Growing Risk Aversion in American Investors Amid Financial Struggles: A F&G Survey Insight

Rising Financial Tension Among Americans



A new study by FG Annuities & Life, Inc. highlights a trend of increased risk aversion among American investors, marking a significant shift in financial behavior. As a direct response to ongoing affordability pressures impacting their everyday lives, many Americans are reassessing their financial strategies, particularly in relation to retirement planning. The report reveals that events of the past year, including rising healthcare costs, inflation, and concerns surrounding the impact of artificial intelligence on the job market, have heightened financial anxiety across various demographics.

Key Findings from the FG Survey



The sixth annual Risk Tolerance Tracker survey indicates that over 77% of respondents have become more cautious with their investments, reflecting a 4% increase from the previous year. This indicates a growing sentiment that the economic landscape is shifting in a way that compels individuals to prioritize financial stability over potential growth opportunities. With many grappling with higher living costs and economic uncertainty, individuals are becoming increasingly overwhelmed by the thought of achieving a financially secure retirement.

Chris Blunt, CEO of FG Annuities, stated, “Affordability pressures are no longer a short-term challenge; they can have lasting effects on how Americans prepare for retirement.” This sentiment resonates particularly within households making critical decisions about budgeting and financial planning.

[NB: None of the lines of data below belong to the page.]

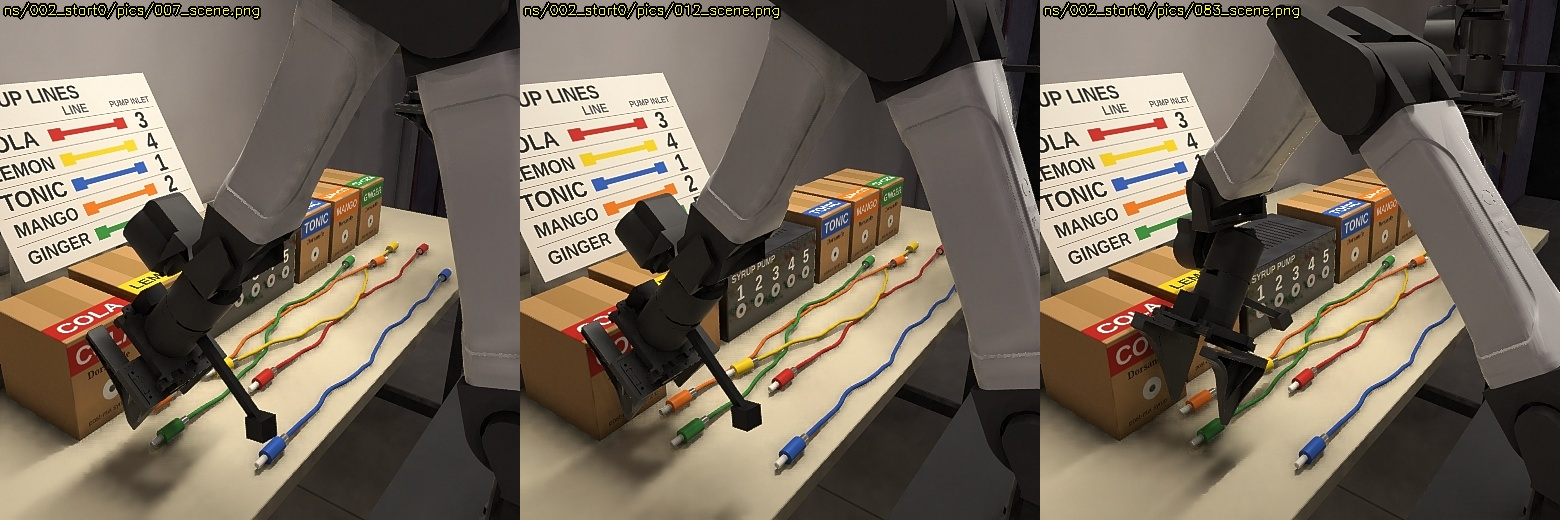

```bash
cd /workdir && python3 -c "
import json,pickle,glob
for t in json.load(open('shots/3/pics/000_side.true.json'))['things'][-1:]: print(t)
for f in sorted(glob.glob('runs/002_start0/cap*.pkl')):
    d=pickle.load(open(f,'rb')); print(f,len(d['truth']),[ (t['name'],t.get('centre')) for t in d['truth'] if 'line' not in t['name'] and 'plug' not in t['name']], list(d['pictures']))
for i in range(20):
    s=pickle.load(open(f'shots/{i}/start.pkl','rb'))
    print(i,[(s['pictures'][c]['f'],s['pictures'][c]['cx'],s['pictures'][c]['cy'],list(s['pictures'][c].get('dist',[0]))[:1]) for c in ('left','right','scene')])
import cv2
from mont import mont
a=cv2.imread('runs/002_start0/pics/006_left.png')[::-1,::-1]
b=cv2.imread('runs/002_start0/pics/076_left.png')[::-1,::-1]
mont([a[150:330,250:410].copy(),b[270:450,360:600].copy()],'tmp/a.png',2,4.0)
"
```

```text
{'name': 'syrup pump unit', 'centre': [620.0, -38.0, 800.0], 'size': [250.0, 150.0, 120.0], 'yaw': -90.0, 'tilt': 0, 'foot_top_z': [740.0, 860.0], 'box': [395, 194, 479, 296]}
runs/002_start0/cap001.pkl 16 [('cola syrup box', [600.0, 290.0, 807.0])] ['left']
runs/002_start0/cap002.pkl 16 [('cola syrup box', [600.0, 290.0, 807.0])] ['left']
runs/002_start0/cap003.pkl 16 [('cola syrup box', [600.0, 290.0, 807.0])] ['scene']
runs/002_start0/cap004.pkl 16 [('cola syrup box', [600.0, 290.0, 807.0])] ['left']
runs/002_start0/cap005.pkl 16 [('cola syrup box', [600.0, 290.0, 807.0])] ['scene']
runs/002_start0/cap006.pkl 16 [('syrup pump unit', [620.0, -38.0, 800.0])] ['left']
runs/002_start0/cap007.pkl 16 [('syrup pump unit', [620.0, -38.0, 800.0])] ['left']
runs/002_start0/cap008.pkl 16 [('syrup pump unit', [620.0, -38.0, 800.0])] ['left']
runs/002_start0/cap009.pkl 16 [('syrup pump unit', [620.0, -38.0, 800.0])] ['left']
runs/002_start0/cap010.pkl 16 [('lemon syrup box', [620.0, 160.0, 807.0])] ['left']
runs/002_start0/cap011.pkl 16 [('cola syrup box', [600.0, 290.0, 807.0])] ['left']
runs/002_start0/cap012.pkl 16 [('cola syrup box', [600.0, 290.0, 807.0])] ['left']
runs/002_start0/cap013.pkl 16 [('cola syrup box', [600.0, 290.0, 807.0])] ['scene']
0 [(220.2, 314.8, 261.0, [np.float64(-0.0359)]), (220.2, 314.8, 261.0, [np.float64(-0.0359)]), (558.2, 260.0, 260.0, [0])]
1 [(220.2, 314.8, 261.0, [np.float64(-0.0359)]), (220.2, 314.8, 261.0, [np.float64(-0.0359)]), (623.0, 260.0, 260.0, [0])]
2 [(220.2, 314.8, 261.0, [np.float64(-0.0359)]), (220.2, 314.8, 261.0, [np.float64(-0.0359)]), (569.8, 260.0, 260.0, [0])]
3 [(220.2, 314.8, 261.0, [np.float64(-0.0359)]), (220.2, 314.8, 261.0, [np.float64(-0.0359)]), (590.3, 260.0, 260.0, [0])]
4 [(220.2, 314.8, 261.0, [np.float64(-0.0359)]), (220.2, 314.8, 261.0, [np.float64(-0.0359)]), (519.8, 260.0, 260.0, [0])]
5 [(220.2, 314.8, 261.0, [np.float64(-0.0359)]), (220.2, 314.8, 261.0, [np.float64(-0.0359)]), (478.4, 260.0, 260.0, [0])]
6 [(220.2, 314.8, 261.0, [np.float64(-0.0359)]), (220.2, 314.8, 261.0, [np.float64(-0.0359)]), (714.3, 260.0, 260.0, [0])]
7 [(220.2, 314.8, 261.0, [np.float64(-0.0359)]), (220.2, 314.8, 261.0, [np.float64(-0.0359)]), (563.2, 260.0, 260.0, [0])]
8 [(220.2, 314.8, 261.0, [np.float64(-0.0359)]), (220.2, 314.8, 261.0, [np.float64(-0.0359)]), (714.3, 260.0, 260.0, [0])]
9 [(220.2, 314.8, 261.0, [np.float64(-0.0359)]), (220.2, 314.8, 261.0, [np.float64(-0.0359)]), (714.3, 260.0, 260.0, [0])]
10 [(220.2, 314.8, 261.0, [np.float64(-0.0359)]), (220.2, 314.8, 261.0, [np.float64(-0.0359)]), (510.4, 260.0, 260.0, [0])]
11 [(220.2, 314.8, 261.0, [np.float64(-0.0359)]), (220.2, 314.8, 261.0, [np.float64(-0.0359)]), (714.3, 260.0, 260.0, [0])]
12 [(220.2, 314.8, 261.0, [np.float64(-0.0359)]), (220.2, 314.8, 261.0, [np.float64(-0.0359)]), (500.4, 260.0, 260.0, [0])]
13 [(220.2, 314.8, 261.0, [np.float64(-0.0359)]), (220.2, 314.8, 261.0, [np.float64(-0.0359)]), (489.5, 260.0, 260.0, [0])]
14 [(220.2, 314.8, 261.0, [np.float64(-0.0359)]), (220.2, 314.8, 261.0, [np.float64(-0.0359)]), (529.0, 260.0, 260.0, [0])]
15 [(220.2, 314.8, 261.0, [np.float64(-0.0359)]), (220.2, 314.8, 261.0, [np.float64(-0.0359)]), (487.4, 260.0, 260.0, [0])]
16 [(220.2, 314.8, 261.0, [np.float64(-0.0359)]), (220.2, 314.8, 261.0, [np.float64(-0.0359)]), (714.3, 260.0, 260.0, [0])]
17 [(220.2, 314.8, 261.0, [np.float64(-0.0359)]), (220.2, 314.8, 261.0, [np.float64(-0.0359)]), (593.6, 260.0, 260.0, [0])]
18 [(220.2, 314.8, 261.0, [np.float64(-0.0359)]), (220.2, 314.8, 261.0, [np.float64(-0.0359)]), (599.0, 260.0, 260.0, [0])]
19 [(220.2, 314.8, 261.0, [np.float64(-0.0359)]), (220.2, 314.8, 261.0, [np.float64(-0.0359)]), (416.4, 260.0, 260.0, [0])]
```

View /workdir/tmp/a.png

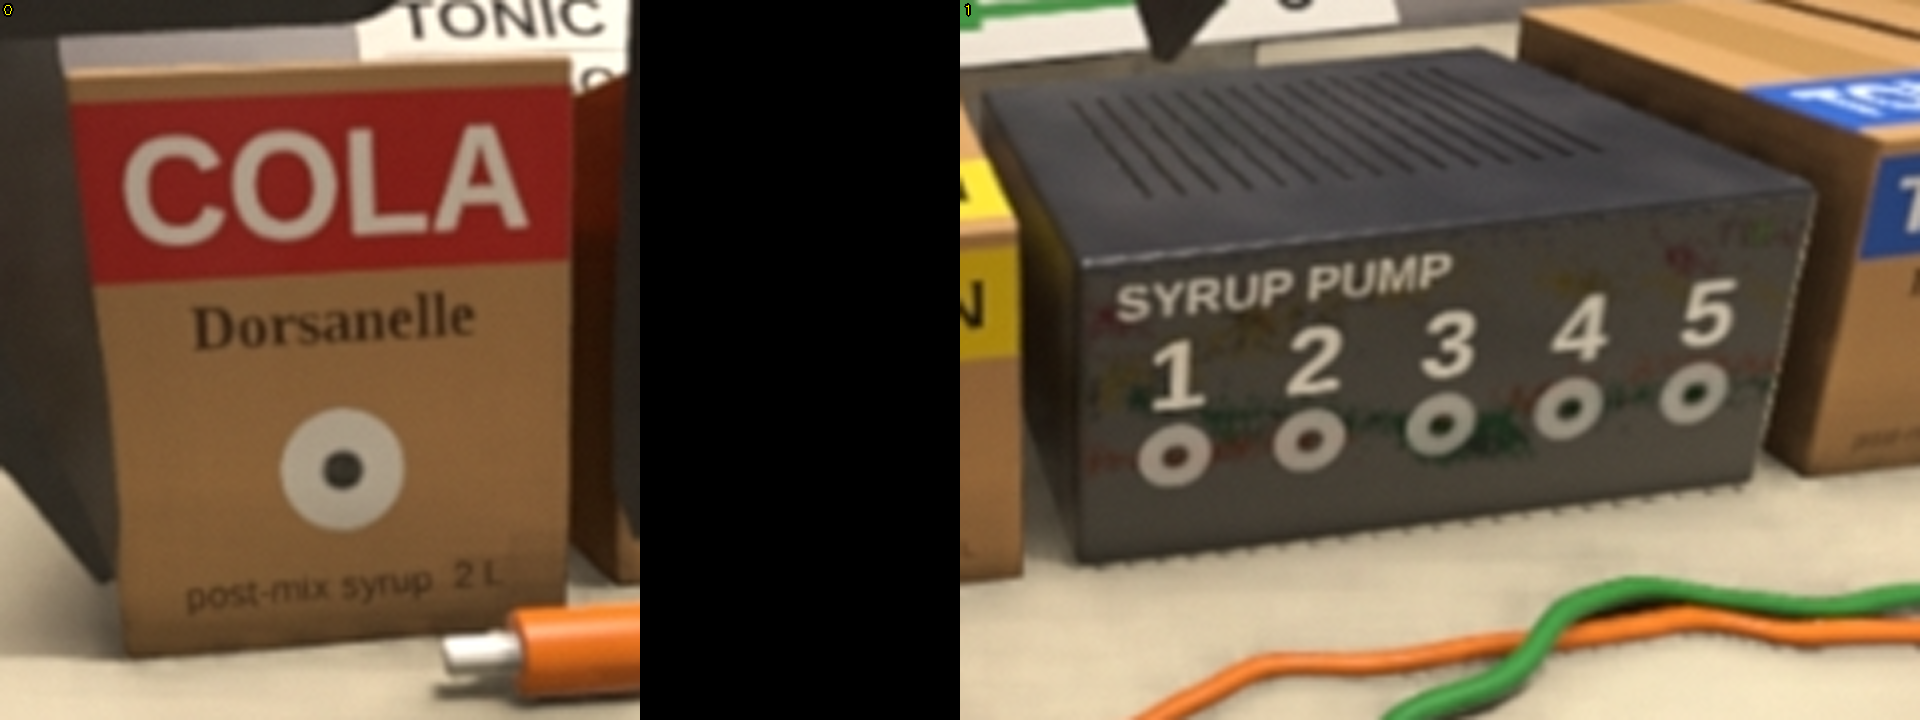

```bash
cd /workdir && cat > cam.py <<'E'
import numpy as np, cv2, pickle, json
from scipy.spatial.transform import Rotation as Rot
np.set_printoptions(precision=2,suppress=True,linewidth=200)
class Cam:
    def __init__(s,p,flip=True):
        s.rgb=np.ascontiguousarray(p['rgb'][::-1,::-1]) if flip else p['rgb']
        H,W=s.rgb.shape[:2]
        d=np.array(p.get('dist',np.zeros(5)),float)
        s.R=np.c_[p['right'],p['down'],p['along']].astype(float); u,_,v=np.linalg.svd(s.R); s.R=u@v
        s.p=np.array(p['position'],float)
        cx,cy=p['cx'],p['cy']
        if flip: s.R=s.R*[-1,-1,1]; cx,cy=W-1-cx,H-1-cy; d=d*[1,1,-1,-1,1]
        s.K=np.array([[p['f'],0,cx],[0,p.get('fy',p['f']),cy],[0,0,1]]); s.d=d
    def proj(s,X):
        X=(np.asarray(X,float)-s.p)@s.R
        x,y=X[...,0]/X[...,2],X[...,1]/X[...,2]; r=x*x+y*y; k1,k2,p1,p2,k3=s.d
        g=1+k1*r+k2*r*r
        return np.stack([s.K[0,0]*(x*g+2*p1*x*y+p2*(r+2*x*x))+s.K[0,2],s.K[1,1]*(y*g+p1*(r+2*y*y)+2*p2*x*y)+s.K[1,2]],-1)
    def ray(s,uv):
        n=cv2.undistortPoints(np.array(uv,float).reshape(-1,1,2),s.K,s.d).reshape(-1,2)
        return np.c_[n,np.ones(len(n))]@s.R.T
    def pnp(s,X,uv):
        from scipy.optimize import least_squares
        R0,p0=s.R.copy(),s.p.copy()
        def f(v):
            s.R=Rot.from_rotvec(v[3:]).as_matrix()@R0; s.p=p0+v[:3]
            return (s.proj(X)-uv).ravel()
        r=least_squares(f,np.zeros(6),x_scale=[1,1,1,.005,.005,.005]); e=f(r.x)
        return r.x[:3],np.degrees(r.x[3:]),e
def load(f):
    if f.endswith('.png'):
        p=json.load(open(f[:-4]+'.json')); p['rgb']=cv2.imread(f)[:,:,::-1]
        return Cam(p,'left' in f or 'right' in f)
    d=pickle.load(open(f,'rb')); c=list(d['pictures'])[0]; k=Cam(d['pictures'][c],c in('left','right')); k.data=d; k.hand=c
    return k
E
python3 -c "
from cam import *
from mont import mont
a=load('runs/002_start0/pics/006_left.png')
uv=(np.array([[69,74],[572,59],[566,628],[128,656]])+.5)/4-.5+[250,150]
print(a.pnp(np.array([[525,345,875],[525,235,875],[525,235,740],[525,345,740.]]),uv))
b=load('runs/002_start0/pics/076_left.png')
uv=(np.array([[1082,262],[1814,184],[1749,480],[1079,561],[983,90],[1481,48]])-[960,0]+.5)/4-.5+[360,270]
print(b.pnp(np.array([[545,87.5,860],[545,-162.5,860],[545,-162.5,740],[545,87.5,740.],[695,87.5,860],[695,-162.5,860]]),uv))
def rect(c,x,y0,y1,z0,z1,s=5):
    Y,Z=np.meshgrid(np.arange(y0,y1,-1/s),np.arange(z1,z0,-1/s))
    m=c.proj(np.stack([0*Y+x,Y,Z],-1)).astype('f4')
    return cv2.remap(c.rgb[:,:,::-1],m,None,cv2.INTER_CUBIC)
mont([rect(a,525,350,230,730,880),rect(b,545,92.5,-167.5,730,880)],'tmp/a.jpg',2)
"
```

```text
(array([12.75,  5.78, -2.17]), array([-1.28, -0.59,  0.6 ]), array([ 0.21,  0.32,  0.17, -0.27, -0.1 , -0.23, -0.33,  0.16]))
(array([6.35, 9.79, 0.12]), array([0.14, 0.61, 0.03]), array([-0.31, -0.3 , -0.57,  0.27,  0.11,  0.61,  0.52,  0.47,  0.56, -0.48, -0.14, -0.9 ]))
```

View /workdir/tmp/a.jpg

The Age Factor in Financial Anxiety



The survey particularly highlights a concerning trend among Americans in their 40s, where a staggering 81% reported increased risk aversion. This age group often finds itself at a pivotal crossroads, juggling responsibilities related to family, housing, and future retirement savings. In terms of financial security, 66% of all respondents express worries about retirement income due to ongoing economic conditions, with 31% doubting the sustainability of Social Security as they approach retirement.

As revealed in the survey, 40% of Americans in their 40s are apprehensive about Social Security, suggesting that generational differences regarding financial confidence are widening; only 20% of Baby Boomers share this concern.

Shift in Financial Concerns



Looking ahead to the financial challenges of 2026, inflation remains a critical concern, identified by 48% of participants, even as the concern has diminished slightly over the past year. Conversely, healthcare and long-term care costs have surged to second place among worries, soaring by 8% from the previous year to 31% of respondents identifying it as their primary concern.
Other significant issues include rising taxes (25%), energy prices (24%), recession fears (23%), Social Security reliability (22%), and housing costs (21%). This array of financial worries reflects the mounting pressures that influence confidence in financial futures.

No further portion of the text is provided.